Stress has been shown to be a major environmental contributor to cardiovascular diseases through its effects on blood pressure variability and cardiac function. The cellular stress response is characterized by the expression of specific heat stress genes (hsps), under the transcriptional control of heat shock transcription factors (HSTFs). The levels of hsp mRNA depend on the severity of the stress, with hstf1 acting as a stress sensor. The aim of this work was to evaluate the genetic contribution of the variability in hsp expression, and to identify its putative quantitative trait loci (QTL).
Twenty recombinant inbred rat strains (RIS) were studied. The animals underwent a standardized, identical 1 h immobilization stress in restraint cages, followed by 1 h of rest before sacrifice. Total RNA was extracted from the heart, kidneys and adrenals, and the mRNA levels of hsp27, hsp70, hsp84, hsp86 and hsp105 were measured. The strain distribution pattern (SDP) of hsp expression was correlated with that of 475 polymorphic markers distributed throughout the RIS genome. A polymorphism of rat hstf1 in RIS was used for its mapping in RIS.

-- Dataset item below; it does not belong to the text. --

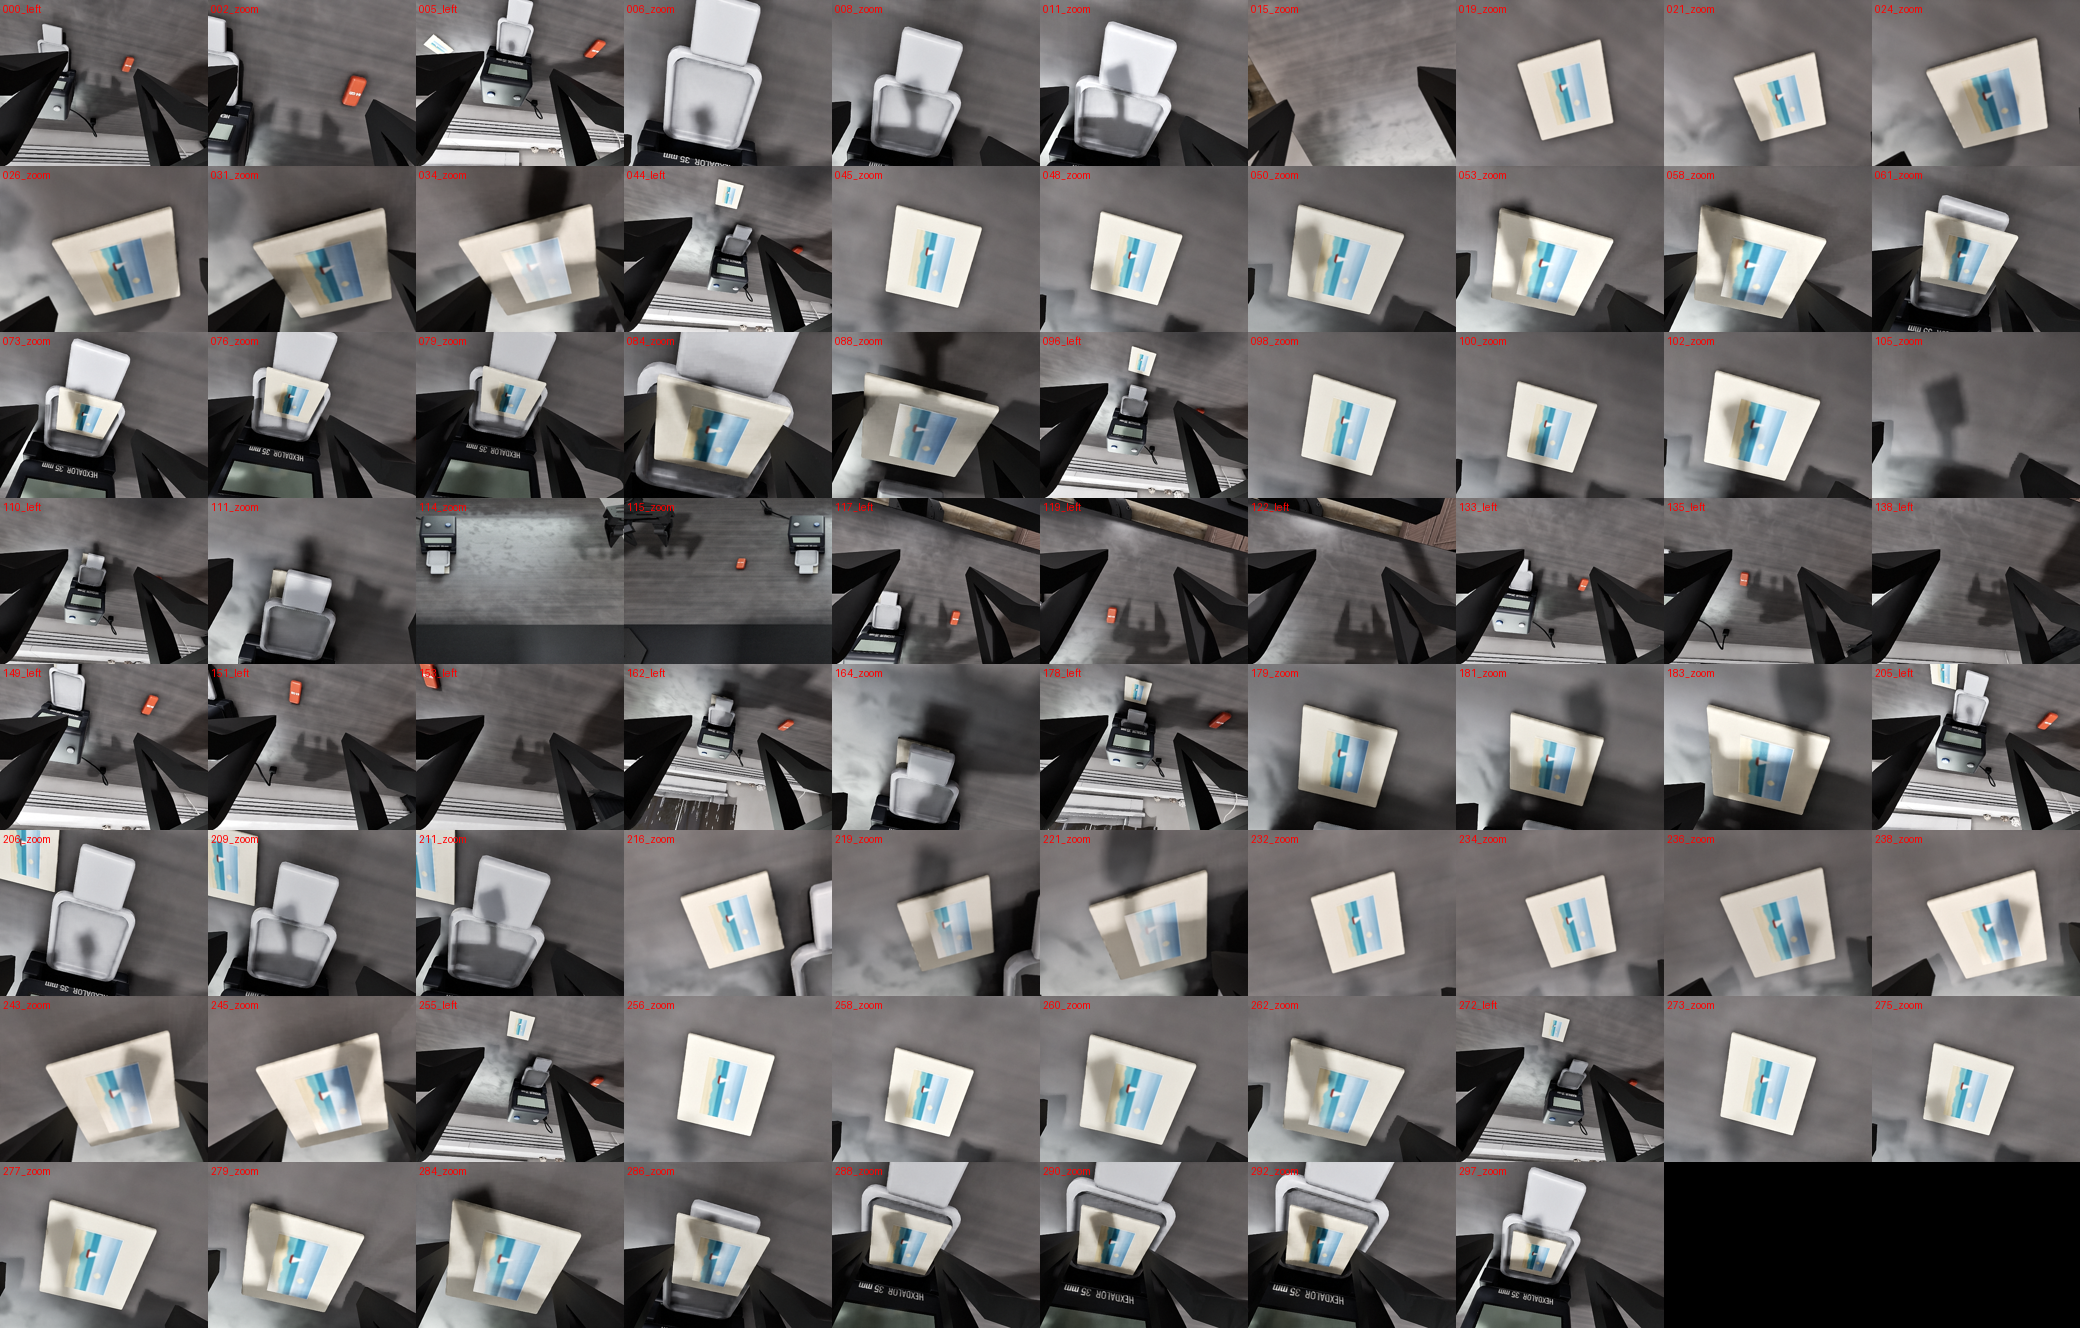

Despite an identical stress being applied to all strains, hsp expression showed up to a 12-fold gradient with little intra-strain variability, indicative of a strong genetic contribution to the trait. Heritability ranged from 50 to 77% for most hsp genes in the three target organs. The continuous SDP of stress gene expression indicated the polygenic nature of the trait. A common locus on chromosome 7 (at D7Cebrp187s3 marker) was consistently associated with all hsp expression in most of the organs [with a likelihood of odds (LOD) score of 3.0 for hsp27 expression]. We have mapped rat hstf1 on chromosome 7 at the same locus. Finally, the D4Mit19 marker was significantly associated with hsp84 expression in the heart (LOD score of 3.1).
Two loci were linked with the differential expression of HSPs in response to immobilization stress in target organs of RIS. The chromosome 7 locus unveiled for all HSPs could explain up to 42% of the observed interstrain variability of hsp levels in response to stress. We propose hstf1 as a positional candidate at this locus.